Practically, the process looks like this: select sources, acquire data (download/API/crawl), extract text, run multi-stage filters, and store the clean corpus for later preparation. Each choice influences model behavior, tone, and safety. Next, you will move into preparing data—tokenization, normalization, and building vocabularies—so the cleaned corpus can feed into training smoothly. The core message to remember is simple but powerful: the quality and fit of your data largely determine your model’s success. Treat data selection and filtering as first-class engineering tasks, and your models will repay that care with better performance and safer behavior.
✓
Watch out for vocabulary effects. Filter models with tiny vocabularies can inflate perplexity for normal words. Prefer models with larger vocabularies for scoring. This reduces false positives.
✓Protect safety by filtering hate and PII. Use both blocklists and ML classifiers. Redact or remove sensitive content to avoid harm. This step is non-negotiable for deployed systems.
✓Focus your corpus with relevance filters. Start with keywords, then consider topic models for broader theme matching. Keep only what supports your application’s domain. This makes your model an expert, not a generalist.
✓Audit for bias in LM-based filtering. Check if certain groups’ texts are disproportionately dropped. Adjust models, data, or thresholds to reduce unfairness. Transparency in filtering decisions helps trust and quality.
✓Plan for changing data access. APIs can become paid or limited suddenly. Maintain alternative sources or strategies (other datasets, crawling) to stay resilient. Budget time and money for access.
✓Log every filtering decision. Record what was removed and why (heuristic hit, high perplexity, safety flag). These logs help you debug over-filtering or leaks. They also support compliance and reproducibility.
✓Iterate your pipeline. Evaluate early samples, adjust thresholds, and re-run filters.
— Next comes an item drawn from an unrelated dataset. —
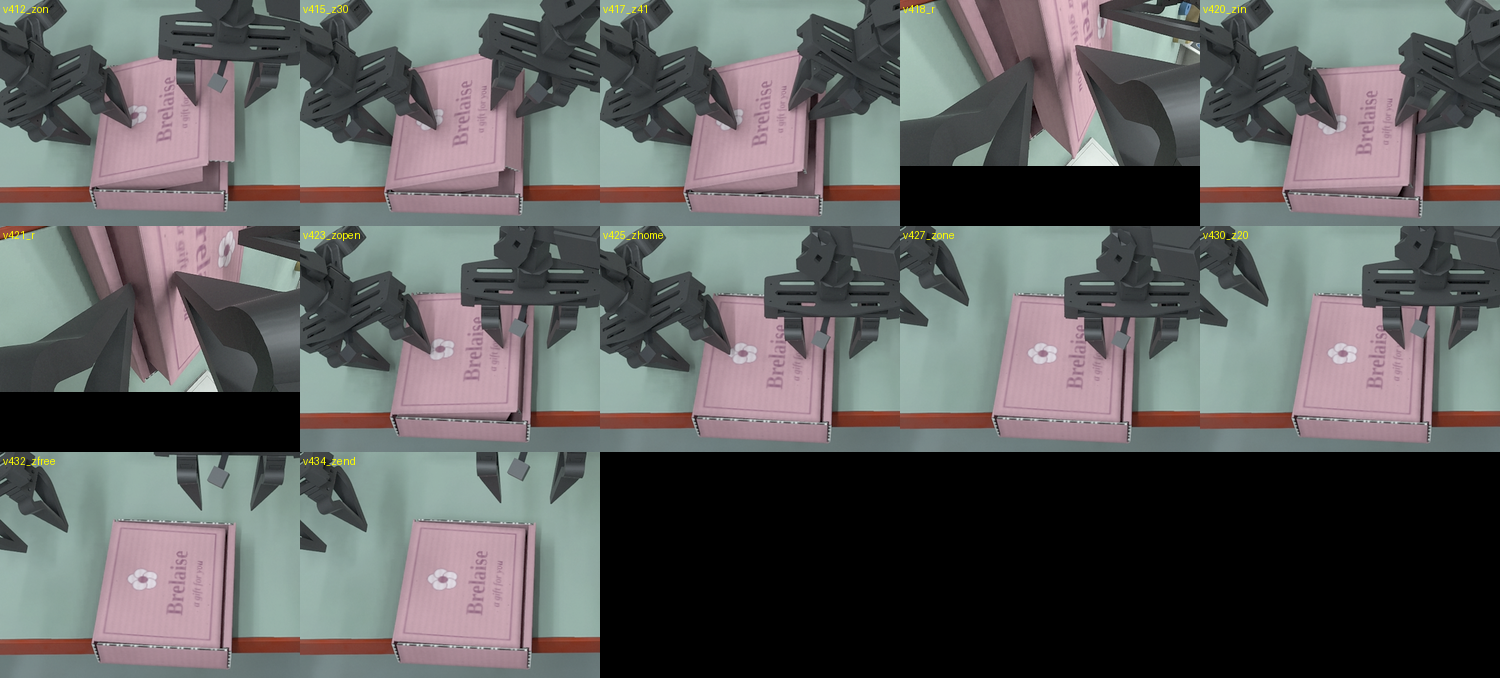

Small tuning steps can massively improve final data quality. Treat data curation as continuous, not one-and-done.
✓Keep storage and compute constraints in mind. Massive datasets like Common Crawl won’t fit on a laptop. Use cloud storage and compute plans that scale. Avoid bottlenecks with batching and streaming.
✓Blend sources to shape tone and capability. Add Reddit for conversational style, news for factual writing, and books for structure. The mix teaches the model how to speak and what to know. Choose intentionally.
✓Prepare next: tokenize and normalize. After filtering, ensure text is standardized and split into tokens. Good prep reduces training issues and improves stability. Don’t skip these final steps before training.
Dataset
A dataset is a collection of data used for training or evaluation. For language models, this usually means lots of text. Different datasets have different styles, topics, and quality levels. Choosing the right dataset is crucial for good results.
Common Crawl
Common Crawl is a nonprofit project that crawls a large part of the web every month and releases the data for free. It includes raw HTML for many webpages. It’s huge, covering petabytes, and very diverse. But it’s messy and needs lots of cleaning.
C4 (Colossal Cleaned Common Crawl)
C4 is a cleaned version of Common Crawl created by applying simple rules to remove low-quality text. It keeps lines ending with punctuation and filters pages with offensive words and JavaScript. It is still large (around 300 GB) and not perfect. It gives a better starting point than raw web data.
MC4
MC4 is a multilingual version of C4. It includes many languages, roughly about 100. It uses similar cleaning ideas but across different languages. It helps build multilingual models.